It is all design
All work is design. And in this post we are going to review it from the point of software development.
When I say "Design", I don't mean it from the point of UX Design. That would be a small portion of the work. Neither do I look from the point of view of "Design Thinking" and that would be only about the discovery portion of the work, working to discover what to work on and build upon.
All work is design.
Let's now delve into some details on the above. Every step of the software development process is to evolve incremental understanding of design until it reaches the point where the work can be shipped.
In fact, shipping software alone by itself is not absolute to understanding of design. It just starts the next iteration of validation with included feedback from the shipping to create another cycle of design.
Let us look at a full life-cycle of design in the software development process. By no means is this list meant to be exhaustive. Your design steps might vary based on your context, but this is an example of what iterative evolutionary design could look like:
- Design of the challenge, idea or problem - in order to understand it better, apply several eyeballs to get several perspectives
- Design some common understanding
- Design some potential value areas to focus upon
- Design a large number of solution options
- Design one on or more solutions to pick up to build on
- Design the build, bound each build by designing what is expected from what is being built (often called acceptance tests in ATDD/BDD)
- Design the design (also known as UX)
- Design the architecture (aka Design model)
- Design the standards to which it to build (also known as "Definition of done")
- Design the scenarios to design the overall tests (Acceptance tests)

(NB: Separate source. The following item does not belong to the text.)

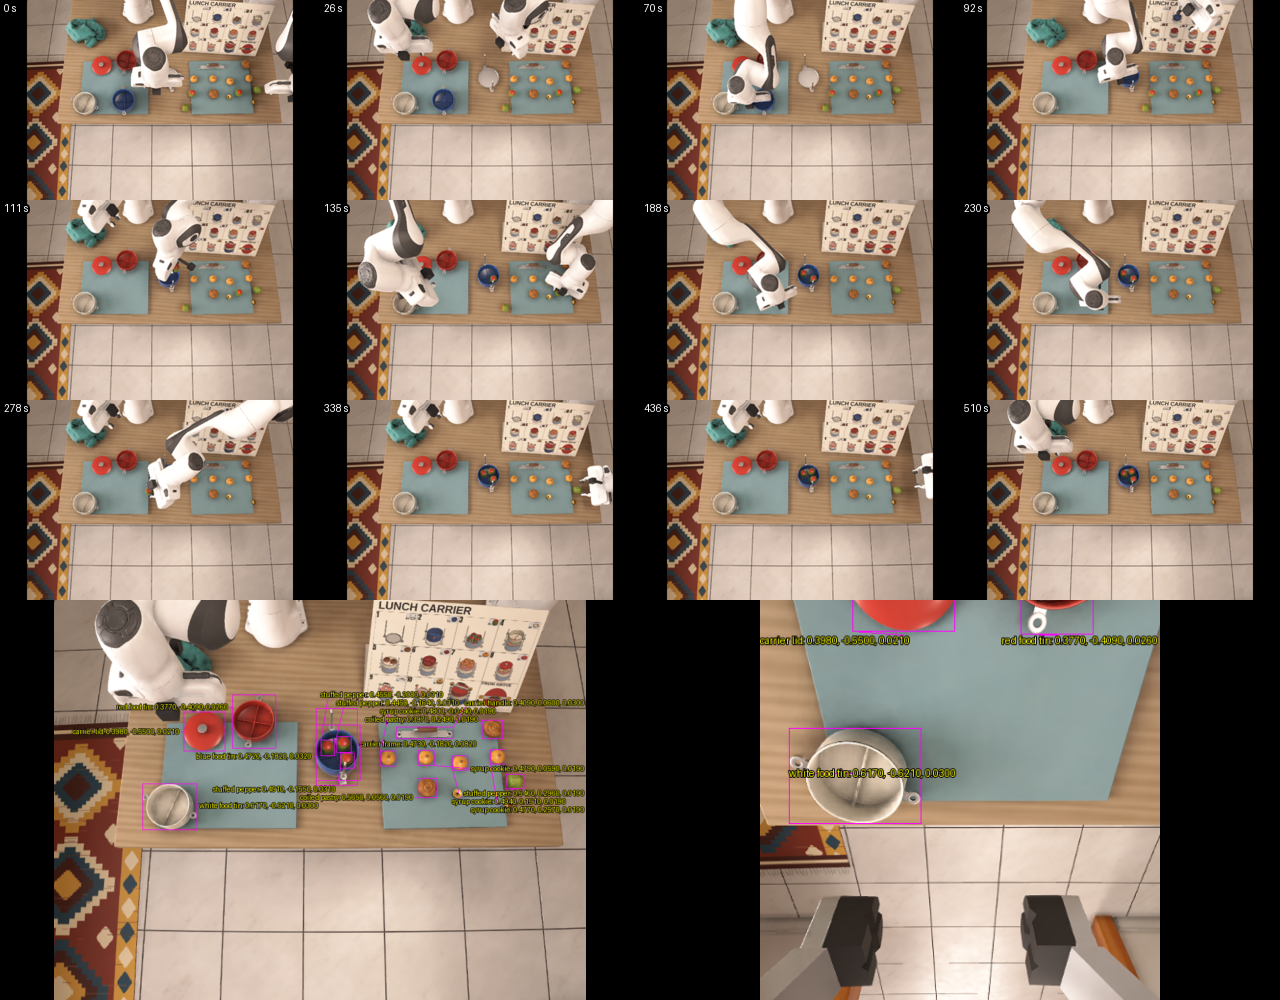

- Design the overall tests
- Design the understanding of the overall tests by discussions
- Design the smaller tests to build some code (Unit tests)
- Design the smaller test code by writing them
- Design the code to run the designed smaller tests (also known as continuous integration)
- Design the overall code to run the overall tests (also known as continuous delivery)
- Design a Release to customer (manual or continuous deployment process)
- And so on...
As I said your steps might vary, but when you look at it from the "lens" of design, it is all design.